Don’t worry, y’all. I really think my toes can handle them. They’re one part of my body about which I’m not self-conscious in the least. But now if I had to wear the shoes on my, you know, stomach, they’d have never made it into my “Amazon dot cee-zero-em” shopping cart. Trust me.
Emma Kate is usually my shoe-buying conscience, and when we see each other we automatically take off the shoes we’re wearing and swap. We don’t even have to announce it anymore (e.g., “I think I want to try on those shoes. Do you mind?”) because at this point it’s pure reflex.
And ultimately I made my decision to buy the shoes because I realized that if I were to see Emma Kate and she were wearing them and we swapped shoes as we always do, I would run away far, far away from her and keep the shoes forever because I would love them deeply at first sight and have to have them for my very own.

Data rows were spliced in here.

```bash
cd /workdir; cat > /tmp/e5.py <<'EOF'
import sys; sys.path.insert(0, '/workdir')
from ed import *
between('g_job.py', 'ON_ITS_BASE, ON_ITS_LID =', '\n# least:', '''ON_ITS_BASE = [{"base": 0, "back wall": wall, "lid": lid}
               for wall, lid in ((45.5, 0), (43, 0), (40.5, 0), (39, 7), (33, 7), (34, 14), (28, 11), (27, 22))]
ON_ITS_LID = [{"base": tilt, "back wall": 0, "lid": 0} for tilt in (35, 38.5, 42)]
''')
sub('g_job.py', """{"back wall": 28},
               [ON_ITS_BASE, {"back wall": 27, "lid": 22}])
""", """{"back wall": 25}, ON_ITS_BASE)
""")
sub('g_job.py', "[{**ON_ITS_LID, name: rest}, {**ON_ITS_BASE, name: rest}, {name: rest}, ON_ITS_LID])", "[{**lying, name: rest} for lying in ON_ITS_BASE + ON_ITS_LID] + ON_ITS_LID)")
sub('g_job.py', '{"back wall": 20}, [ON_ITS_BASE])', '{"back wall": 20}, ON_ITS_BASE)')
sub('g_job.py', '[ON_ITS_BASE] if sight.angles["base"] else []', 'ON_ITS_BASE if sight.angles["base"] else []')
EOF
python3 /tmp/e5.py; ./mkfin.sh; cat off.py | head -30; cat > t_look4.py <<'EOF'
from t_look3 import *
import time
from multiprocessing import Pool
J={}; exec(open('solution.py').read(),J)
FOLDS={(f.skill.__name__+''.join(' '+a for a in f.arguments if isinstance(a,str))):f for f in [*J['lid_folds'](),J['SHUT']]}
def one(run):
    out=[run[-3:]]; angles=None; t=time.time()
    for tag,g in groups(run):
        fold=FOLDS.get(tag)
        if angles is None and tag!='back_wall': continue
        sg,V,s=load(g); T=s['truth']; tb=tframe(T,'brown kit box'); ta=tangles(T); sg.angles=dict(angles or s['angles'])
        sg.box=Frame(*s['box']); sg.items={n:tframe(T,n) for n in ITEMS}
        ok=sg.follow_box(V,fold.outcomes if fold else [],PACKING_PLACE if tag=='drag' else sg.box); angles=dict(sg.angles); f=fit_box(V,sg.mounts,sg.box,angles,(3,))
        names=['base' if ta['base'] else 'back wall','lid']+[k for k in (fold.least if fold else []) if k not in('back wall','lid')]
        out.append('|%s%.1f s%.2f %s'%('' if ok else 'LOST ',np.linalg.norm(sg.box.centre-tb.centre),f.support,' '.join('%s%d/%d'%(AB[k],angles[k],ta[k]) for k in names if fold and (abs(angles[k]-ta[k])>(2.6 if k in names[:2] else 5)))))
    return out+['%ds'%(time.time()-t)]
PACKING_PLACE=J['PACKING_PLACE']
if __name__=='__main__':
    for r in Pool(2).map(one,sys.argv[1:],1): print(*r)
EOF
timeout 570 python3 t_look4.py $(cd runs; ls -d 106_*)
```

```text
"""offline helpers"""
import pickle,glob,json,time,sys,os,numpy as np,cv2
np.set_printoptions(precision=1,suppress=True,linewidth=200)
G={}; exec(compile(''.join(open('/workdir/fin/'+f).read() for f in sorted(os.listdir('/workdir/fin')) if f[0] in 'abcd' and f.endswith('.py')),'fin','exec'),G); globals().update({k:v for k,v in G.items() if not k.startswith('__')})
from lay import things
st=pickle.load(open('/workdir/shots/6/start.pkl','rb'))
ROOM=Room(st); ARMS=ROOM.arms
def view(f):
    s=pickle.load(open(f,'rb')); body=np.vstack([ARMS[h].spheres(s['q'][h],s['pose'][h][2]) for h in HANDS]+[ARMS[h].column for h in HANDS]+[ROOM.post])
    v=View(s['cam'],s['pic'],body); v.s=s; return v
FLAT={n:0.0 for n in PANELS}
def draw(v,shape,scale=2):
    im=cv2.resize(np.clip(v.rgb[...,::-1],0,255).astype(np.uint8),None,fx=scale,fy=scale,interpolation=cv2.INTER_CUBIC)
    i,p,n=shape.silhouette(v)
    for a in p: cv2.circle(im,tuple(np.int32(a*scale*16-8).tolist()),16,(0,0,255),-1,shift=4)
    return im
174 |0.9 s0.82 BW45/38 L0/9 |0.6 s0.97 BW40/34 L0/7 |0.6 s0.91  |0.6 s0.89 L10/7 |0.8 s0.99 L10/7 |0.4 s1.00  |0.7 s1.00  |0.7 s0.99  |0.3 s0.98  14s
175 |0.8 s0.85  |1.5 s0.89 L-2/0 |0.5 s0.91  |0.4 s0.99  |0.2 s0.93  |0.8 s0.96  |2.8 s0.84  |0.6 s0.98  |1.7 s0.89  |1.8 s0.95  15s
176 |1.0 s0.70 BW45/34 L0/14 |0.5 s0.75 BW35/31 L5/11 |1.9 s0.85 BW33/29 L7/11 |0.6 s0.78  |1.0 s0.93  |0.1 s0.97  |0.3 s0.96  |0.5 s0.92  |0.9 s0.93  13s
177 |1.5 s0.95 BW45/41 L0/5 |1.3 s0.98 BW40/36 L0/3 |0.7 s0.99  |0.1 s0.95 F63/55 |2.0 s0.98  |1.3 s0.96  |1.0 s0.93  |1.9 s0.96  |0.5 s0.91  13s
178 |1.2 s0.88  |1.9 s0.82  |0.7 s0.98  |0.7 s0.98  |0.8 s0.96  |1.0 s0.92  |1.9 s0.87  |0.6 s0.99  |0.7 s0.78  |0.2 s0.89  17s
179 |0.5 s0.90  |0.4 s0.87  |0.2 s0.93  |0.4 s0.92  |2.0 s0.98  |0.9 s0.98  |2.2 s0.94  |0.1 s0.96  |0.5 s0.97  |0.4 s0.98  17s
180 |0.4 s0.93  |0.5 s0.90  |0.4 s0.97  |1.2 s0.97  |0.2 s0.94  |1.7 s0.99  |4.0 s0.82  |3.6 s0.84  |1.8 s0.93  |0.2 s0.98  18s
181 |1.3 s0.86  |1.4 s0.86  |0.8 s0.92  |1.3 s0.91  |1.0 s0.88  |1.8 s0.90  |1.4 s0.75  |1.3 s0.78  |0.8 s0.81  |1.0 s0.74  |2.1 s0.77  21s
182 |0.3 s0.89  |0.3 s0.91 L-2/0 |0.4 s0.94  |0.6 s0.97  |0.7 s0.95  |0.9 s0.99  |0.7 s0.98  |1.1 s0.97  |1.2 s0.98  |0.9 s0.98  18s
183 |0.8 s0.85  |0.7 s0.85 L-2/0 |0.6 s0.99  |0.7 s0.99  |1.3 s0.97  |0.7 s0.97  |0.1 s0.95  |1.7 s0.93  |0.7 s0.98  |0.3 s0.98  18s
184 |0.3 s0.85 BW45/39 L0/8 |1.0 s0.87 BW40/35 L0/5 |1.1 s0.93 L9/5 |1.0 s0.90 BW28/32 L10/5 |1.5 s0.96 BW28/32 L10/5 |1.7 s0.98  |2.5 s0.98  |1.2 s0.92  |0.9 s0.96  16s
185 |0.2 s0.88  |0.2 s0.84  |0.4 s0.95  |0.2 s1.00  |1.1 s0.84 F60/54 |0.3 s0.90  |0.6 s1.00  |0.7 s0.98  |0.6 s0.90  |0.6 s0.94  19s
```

Which seemed to be a pretty good indicator that I was not motivated solely by the sales price.
And yes, I know that they are a bit quirky. But so am I. For this I have no defense.
I do, however, have another story about Emma Kate. As if the whole hypothetical thievery of her hypothetical footwear weren’t enough.
Last Monday night we were on the phone for the last five minutes of the Mississippi State / West Virginia basketball game. Since I have cable (THAT I LOATHE) and EK has DirectTV, she had a five-second broadcast delay that I was not experiencing. She quickly became frustrated with hearing me yell at something related to the game and then having no idea what I was yelling about until she saw the action five seconds later, so I finally told her that I would be quiet so that we could continue to watch the game together on the phone without me spoiling her fun because we are grown women and all.
You simply cannot imagine how difficult it was for me to maintain my composure during the last two minutes of the game without giving away critical information before EK saw it happen on her television. But I did it. Being able to discuss the game with Emma Kate was more important than fulfilling my near-constant impulses to scream my head off, and so I suffered in silence, down to the very last play when West Virginia beat us at the buzzer.
Since I was five seconds ahead of EK broadcast-wise, I knew about the tragic outcome before she did. And when it happened, I put my head down on my kitchen counter and shook it back and forth, wishing I could somehow roll back the clock and devise a different strategy for our last defensive series. About the time I was starting to re-structure the play in my head, my dear friend Emma Kate – who was just then seeing the end of the game – let loose with what could only be described as a wail. The wail of a wounded animal, in fact.
Y’all, I shot up from that countertop like a cannonball and nearly threw the phone across the room because what in the name of Cletus was all that noise?
“That noise” was Emma Kate. And she wasn’t just disappointed. She wasn’t just yelling. She was grieving.
As I told my friend Daph earlier today, the only way I knew to respond was to remain very very quiet and speak very very softly in very very soothing tones.

Finally, I almost forgot to tell you that Wednesday night I chipped a tooth in my sleep.
And I have no idea how it happened.
Unless I was dreaming of eating peanut brittle.